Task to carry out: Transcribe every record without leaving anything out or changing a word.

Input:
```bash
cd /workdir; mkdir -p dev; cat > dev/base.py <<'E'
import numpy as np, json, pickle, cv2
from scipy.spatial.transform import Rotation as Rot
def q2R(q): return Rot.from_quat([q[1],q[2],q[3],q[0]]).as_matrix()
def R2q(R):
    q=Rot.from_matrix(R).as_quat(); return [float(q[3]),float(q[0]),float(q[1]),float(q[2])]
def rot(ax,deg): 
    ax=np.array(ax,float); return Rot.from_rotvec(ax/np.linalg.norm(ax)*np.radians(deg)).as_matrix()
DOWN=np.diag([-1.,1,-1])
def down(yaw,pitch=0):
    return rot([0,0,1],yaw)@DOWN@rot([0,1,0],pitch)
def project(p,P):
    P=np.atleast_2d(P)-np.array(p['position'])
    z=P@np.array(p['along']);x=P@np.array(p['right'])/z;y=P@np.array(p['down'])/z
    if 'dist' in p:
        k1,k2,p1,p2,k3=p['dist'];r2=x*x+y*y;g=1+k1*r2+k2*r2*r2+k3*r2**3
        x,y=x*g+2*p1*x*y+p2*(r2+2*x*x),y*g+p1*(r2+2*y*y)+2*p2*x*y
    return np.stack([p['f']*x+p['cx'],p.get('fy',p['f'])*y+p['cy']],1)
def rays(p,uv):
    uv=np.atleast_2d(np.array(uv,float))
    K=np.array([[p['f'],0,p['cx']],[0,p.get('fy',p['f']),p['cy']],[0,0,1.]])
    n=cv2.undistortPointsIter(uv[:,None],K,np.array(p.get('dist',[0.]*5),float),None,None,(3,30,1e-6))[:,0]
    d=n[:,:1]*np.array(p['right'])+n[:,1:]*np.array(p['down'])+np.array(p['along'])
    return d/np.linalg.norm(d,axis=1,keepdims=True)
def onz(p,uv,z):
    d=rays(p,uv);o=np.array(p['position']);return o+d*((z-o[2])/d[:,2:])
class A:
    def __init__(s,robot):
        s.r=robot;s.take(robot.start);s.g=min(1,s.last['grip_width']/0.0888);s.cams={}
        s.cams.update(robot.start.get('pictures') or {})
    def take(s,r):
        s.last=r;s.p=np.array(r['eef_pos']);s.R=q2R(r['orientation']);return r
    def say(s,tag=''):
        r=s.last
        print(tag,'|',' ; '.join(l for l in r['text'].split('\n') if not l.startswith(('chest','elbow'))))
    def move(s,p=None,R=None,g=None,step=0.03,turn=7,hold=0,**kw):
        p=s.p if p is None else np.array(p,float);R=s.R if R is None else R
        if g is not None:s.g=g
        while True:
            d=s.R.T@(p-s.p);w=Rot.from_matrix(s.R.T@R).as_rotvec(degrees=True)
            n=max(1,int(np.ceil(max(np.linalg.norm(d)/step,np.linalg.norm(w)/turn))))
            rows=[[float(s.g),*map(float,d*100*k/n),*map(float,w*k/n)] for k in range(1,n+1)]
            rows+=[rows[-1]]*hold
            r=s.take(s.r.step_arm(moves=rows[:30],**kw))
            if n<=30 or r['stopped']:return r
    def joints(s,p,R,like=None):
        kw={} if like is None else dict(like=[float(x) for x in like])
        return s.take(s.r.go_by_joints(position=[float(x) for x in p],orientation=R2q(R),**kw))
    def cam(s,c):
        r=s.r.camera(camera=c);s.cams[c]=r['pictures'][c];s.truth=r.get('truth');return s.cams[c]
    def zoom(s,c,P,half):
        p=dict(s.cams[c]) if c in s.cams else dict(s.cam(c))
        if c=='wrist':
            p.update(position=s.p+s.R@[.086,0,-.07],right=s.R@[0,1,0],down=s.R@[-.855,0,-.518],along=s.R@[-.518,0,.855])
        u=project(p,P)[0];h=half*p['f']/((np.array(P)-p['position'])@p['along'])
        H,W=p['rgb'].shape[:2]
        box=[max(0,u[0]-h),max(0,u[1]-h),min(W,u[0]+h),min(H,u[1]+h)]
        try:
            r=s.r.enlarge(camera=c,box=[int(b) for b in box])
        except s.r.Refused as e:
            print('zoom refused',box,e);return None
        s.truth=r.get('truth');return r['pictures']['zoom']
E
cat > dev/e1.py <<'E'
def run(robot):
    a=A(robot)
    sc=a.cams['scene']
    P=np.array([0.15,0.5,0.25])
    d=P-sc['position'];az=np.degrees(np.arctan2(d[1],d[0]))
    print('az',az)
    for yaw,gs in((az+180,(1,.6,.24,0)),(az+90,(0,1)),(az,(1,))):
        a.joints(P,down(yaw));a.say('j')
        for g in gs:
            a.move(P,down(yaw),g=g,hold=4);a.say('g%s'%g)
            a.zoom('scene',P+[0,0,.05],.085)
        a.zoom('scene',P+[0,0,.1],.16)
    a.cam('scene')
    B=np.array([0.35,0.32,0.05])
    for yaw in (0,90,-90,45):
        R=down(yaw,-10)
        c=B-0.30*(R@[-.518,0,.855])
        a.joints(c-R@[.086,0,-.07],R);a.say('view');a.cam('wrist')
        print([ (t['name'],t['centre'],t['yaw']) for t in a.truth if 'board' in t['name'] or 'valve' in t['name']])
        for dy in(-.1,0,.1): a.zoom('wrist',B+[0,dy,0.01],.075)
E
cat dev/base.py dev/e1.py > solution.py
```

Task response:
```bash
cd /workdir; mkdir -p dev; cat > dev/base.py <<'E'
import numpy as np, json, pickle, cv2
from scipy.spatial.transform import Rotation as Rot
def q2R(q): return Rot.from_quat([q[1],q[2],q[3],q[0]]).as_matrix()
def R2q(R):
    q=Rot.from_matrix(R).as_quat(); return [float(q[3]),float(q[0]),float(q[1]),float(q[2])]
def rot(ax,deg): 
    ax=np.array(ax,float); return Rot.from_rotvec(ax/np.linalg.norm(ax)*np.radians(deg)).as_matrix()
DOWN=np.diag([-1.,1,-1])
def down(yaw,pitch=0):
    return rot([0,0,1],yaw)@DOWN@rot([0,1,0],pitch)
def project(p,P):
    P=np.atleast_2d(P)-np.array(p['position'])
    z=P@np.array(p['along']);x=P@np.array(p['right'])/z;y=P@np.array(p['down'])/z
    if 'dist' in p:
        k1,k2,p1,p2,k3=p['dist'];r2=x*x+y*y;g=1+k1*r2+k2*r2*r2+k3*r2**3
        x,y=x*g+2*p1*x*y+p2*(r2+2*x*x),y*g+p1*(r2+2*y*y)+2*p2*x*y
    return np.stack([p['f']*x+p['cx'],p.get('fy',p['f'])*y+p['cy']],1)
def rays(p,uv):
    uv=np.atleast_2d(np.array(uv,float))
    K=np.array([[p['f'],0,p['cx']],[0,p.get('fy',p['f']),p['cy']],[0,0,1.]])
    n=cv2.undistortPointsIter(uv[:,None],K,np.array(p.get('dist',[0.]*5),float),None,None,(3,30,1e-6))[:,0]
    d=n[:,:1]*np.array(p['right'])+n[:,1:]*np.array(p['down'])+np.array(p['along'])
    return d/np.linalg.norm(d,axis=1,keepdims=True)
def onz(p,uv,z):
    d=rays(p,uv);o=np.array(p['position']);return o+d*((z-o[2])/d[:,2:])
class A:
    def __init__(s,robot):
        s.r=robot;s.take(robot.start);s.g=min(1,s.last['grip_width']/0.0888);s.cams={}
        s.cams.update(robot.start.get('pictures') or {})
    def take(s,r):
        s.last=r;s.p=np.array(r['eef_pos']);s.R=q2R(r['orientation']);return r
    def say(s,tag=''):
        r=s.last
        print(tag,'|',' ; '.join(l for l in r['text'].split('\n') if not l.startswith(('chest','elbow'))))
    def move(s,p=None,R=None,g=None,step=0.03,turn=7,hold=0,**kw):
        p=s.p if p is None else np.array(p,float);R=s.R if R is None else R
        if g is not None:s.g=g
        while True:
            d=s.R.T@(p-s.p);w=Rot.from_matrix(s.R.T@R).as_rotvec(degrees=True)
            n=max(1,int(np.ceil(max(np.linalg.norm(d)/step,np.linalg.norm(w)/turn))))
            rows=[[float(s.g),*map(float,d*100*k/n),*map(float,w*k/n)] for k in range(1,n+1)]
            rows+=[rows[-1]]*hold
            r=s.take(s.r.step_arm(moves=rows[:30],**kw))
            if n<=30 or r['stopped']:return r
    def joints(s,p,R,like=None):
        kw={} if like is None else dict(like=[float(x) for x in like])
        return s.take(s.r.go_by_joints(position=[float(x) for x in p],orientation=R2q(R),**kw))
    def cam(s,c):
        r=s.r.camera(camera=c);s.cams[c]=r['pictures'][c];s.truth=r.get('truth');return s.cams[c]
    def zoom(s,c,P,half):
        p=dict(s.cams[c]) if c in s.cams else dict(s.cam(c))
        if c=='wrist':
            p.update(position=s.p+s.R@[.086,0,-.07],right=s.R@[0,1,0],down=s.R@[-.855,0,-.518],along=s.R@[-.518,0,.855])
        u=project(p,P)[0];h=half*p['f']/((np.array(P)-p['position'])@p['along'])
        H,W=p['rgb'].shape[:2]
        box=[max(0,u[0]-h),max(0,u[1]-h),min(W,u[0]+h),min(H,u[1]+h)]
        try:
            r=s.r.enlarge(camera=c,box=[int(b) for b in box])
        except s.r.Refused as e:
            print('zoom refused',box,e);return None
        s.truth=r.get('truth');return r['pictures']['zoom']
E
cat > dev/e1.py <<'E'
def run(robot):
    a=A(robot)
    sc=a.cams['scene']
    P=np.array([0.15,0.5,0.25])
    d=P-sc['position'];az=np.degrees(np.arctan2(d[1],d[0]))
    print('az',az)
    for yaw,gs in((az+180,(1,.6,.24,0)),(az+90,(0,1)),(az,(1,))):
        a.joints(P,down(yaw));a.say('j')
        for g in gs:
            a.move(P,down(yaw),g=g,hold=4);a.say('g%s'%g)
            a.zoom('scene',P+[0,0,.05],.085)
        a.zoom('scene',P+[0,0,.1],.16)
    a.cam('scene')
    B=np.array([0.35,0.32,0.05])
    for yaw in (0,90,-90,45):
        R=down(yaw,-10)
        c=B-0.30*(R@[-.518,0,.855])
        a.joints(c-R@[.086,0,-.07],R);a.say('view');a.cam('wrist')
        print([ (t['name'],t['centre'],t['yaw']) for t in a.truth if 'board' in t['name'] or 'valve' in t['name']])
        for dy in(-.1,0,.1): a.zoom('wrist',B+[0,dy,0.01],.075)
E
cat dev/base.py dev/e1.py > solution.py
```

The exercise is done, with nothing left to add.